こうすれば、ミキオ坊ちゃまは義に厚い若き青年将校ではなく、単に自己の失態を尻拭いするに急いだ青二才とのイメージも植えつけられましょう。
ミキオ坊ちゃまは、父上のそんなやり方が許せなかったのでしょう、これまでも何度も手を汚した道を「また」歩むのかと。

しかれども、諸行は無常であります。過去の天帝が不老長寿を以て権力の永遠を願って遥か西域まで使者を差向けて伝説の薬を求めて果たせなかったように、「権現様」も、結局天命には勝てなかったのでした。

父将軍亡き後、欧州連邦の宣戦布告や、第七管区の者共のテロ、公害病で疲弊する臣民の姿を見るにつけ、わが邦は、本当に終末に向かっているのではないかと。

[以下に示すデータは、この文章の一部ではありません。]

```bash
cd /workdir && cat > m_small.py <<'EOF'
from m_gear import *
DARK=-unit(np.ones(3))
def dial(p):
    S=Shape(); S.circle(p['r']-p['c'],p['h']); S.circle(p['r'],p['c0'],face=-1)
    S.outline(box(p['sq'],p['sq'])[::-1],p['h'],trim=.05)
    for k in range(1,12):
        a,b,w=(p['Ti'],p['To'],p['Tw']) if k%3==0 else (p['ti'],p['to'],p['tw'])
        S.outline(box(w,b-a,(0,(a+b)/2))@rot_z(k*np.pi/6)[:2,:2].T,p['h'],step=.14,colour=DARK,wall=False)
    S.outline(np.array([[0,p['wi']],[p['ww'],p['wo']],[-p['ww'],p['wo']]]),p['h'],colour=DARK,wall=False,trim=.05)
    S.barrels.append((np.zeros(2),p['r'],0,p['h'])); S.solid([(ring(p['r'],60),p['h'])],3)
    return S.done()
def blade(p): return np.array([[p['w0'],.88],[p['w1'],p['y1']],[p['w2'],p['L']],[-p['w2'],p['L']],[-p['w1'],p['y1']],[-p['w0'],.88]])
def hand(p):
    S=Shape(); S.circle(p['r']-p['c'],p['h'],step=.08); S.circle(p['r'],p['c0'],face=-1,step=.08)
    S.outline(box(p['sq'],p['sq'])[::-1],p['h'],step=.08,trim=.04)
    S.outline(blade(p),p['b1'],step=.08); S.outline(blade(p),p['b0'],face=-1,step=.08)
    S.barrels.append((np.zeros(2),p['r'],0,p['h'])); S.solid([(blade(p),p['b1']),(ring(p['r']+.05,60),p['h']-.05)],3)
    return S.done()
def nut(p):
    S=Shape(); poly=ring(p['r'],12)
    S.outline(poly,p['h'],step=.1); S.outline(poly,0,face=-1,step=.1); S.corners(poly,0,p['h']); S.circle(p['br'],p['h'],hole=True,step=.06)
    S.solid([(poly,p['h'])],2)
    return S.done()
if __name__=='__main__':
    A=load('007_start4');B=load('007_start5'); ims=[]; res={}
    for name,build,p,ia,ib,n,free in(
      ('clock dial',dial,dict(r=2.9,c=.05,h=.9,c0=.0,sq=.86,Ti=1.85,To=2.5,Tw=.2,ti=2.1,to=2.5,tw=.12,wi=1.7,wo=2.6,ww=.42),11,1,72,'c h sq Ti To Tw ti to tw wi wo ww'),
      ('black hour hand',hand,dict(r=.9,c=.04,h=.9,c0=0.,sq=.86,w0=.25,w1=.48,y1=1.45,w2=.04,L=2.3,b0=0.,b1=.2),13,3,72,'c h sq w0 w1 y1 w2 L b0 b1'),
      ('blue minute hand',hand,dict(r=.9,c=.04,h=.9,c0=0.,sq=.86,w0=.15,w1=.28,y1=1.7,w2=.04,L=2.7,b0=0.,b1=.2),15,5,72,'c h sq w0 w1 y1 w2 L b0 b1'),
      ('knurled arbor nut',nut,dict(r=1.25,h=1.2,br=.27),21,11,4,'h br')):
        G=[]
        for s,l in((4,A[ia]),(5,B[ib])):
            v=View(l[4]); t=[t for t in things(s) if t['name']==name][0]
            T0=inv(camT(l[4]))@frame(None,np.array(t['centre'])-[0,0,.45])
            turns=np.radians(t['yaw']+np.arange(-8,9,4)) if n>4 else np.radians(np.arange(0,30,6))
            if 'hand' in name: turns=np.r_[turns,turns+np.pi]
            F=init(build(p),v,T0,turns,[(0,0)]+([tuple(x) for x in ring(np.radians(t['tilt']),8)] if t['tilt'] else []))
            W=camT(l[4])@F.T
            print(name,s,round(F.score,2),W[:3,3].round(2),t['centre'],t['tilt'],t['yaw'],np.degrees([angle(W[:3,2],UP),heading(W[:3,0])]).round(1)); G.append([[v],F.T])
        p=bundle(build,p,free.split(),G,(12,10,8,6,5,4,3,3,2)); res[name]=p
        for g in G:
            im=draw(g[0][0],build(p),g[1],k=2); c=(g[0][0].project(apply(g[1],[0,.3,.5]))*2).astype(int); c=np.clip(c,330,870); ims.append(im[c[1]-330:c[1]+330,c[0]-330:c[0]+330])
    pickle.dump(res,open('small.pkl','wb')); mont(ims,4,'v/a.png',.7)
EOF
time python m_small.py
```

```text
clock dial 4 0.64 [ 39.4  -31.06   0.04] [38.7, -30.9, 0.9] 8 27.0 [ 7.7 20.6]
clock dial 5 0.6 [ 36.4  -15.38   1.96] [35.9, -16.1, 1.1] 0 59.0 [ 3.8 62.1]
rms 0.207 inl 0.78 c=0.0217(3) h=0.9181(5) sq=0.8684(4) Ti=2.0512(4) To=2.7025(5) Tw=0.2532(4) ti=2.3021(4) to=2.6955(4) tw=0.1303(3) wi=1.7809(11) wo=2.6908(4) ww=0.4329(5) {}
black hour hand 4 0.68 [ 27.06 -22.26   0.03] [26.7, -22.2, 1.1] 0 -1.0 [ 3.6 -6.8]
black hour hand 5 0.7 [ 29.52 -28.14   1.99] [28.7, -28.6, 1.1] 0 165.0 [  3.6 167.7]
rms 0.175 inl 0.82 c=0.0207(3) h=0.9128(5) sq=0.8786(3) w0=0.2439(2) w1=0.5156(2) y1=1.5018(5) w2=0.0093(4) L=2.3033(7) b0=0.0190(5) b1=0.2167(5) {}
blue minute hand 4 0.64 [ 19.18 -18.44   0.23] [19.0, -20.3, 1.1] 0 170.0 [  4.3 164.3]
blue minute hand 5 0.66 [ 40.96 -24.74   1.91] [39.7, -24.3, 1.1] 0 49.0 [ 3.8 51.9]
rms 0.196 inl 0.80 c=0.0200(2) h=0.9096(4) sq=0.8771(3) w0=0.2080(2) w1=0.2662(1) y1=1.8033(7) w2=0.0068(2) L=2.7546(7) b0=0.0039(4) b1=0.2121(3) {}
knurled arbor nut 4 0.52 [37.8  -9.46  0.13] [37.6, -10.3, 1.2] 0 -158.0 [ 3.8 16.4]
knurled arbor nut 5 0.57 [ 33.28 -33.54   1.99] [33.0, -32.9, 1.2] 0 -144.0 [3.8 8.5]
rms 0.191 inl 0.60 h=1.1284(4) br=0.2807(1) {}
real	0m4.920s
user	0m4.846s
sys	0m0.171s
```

そう考えると、御嬢様の世話をはずされ、公害病でもう老い先長くない執事の私めもあの伝説を信じたいという心境に最近になり立されております。
あの事件の後、天に昇る不思議な光が目撃された事にまつわる第七管区の民や、臣民達の噂を、私めも最近になって信じたい心境になりつつあります。
信者の云う「キャシャーンとか云う守護神の導き」により、「光の柱」と共に天に召されたミキオ坊ちゃまの魂は、きっとたどり着いた新天地で、善き臣民達を治めて、母上様と幸せに暮らしていると、かの地の宗教の信者の者達の信仰を、私もこの身を終える間際までには、この苦しい息の下から、今一度考えてみたく思うのであります。